The analysis, by Ink World Magazine, noted that the “majority of raw materials” are imported into Africa, and so “supply logistics and local currency rates play a significant role”. Accessing materials as an Africa-based ink manufacturer “remains a major challenge” because “nearly the entire demand is met through imports”, and the impact of this is “closely tied to the efficiency of Africa’s supply logistics and the volatility of local currencies”, which have dictated the industry’s performance.

These issues are also “likely to influence outcomes of ink companies’ investments both in the short and medium term”, with Pieter Jordaan, African Vice President and General Manager of Flint Group, stating that “the majority of raw materials required for ink manufacturing [are] imported from outside Africa”, with the reliance on these providing “unique challenges to the ink manufacturer as we have to consider the impact of the distance from the supply lines and volatility in currencies”.

The company launched a “joint venture” with other ink companies to “grow in emerging markets”, with Jordaan noting that “distance from the suppliers increases the cost of transport and necessitates higher levels of stockholding”. His advice on trying to “mitigate the likely raw materials supply crisis just in case a shipping company or transport networks within a given market are disrupted” was that “stock levels must be sufficient to ensure continued supply.
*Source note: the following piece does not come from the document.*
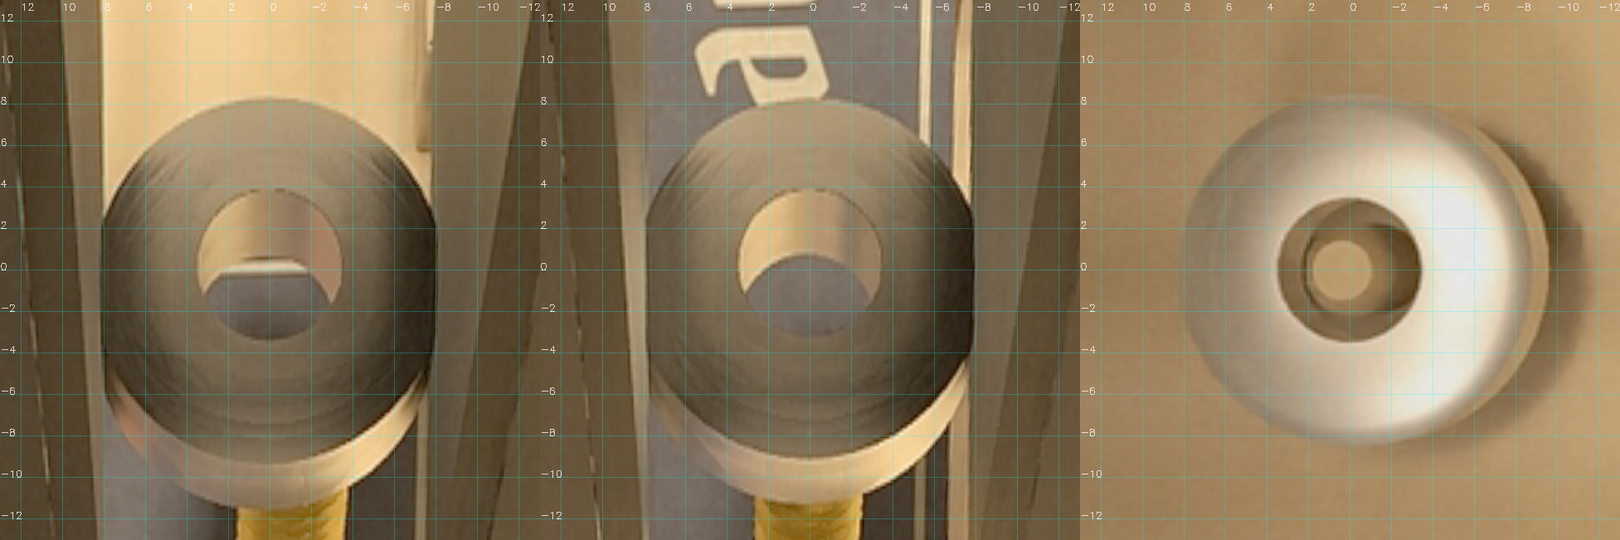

“The recent suspension of services by one of the largest shipping lines, as it had to file for receivership, shows the importance of sufficient stocks”. This was surmised to be South Korean container company Hanjin, which went into receivership recently, with South African ink manufacturers previously hoping that services to Durban and Cape Town would “contribute to satisfying various needs of their customers”.

On the currency front, the volatility “creates high levels of uncertainty and can add substantial cost to the procurement process”, with instability “in many of the African markets and [their] trading partners”. Examples include devaluation in Nigeria and South Africa (impacted by China’s devaluations), with the latter point particularly bad for Sub-Saharan Africa, which was expected to “experience the largest negative impact”.

Countries most affected include Mauritania, Zambia, Sierra Leone and Democratic Republic of Congo, while Kenya has also seen its currency “under pressure”. Crude oil prices have also had a “huge impact” on raw materials costs, with Jordaan noting that since the recession however, “circumstances may have changed”, with ink raw materials prices possibly not having “fallen in tandem”.

The future strategy of African ink manufacturers, he believed, “will mainly be driven by growth of printing companies”, because of the fast-moving consumer goods (FMCG) segment where many companies “pursue opportunities to manufacture closer to the source as opposed to importing finished products”, with the “current raw material situation” said to have a “limited impact on this strategy”.

He concluded that with global economic growth slowing recently, Africa “has also been affected”, particularly with the “slowdown in demand for commodities”, noting that “we have seen limited activity from raw material suppliers to invest in projects to manufacture in Africa, and we foresee that our procurement model will not change much for the short to medium term”.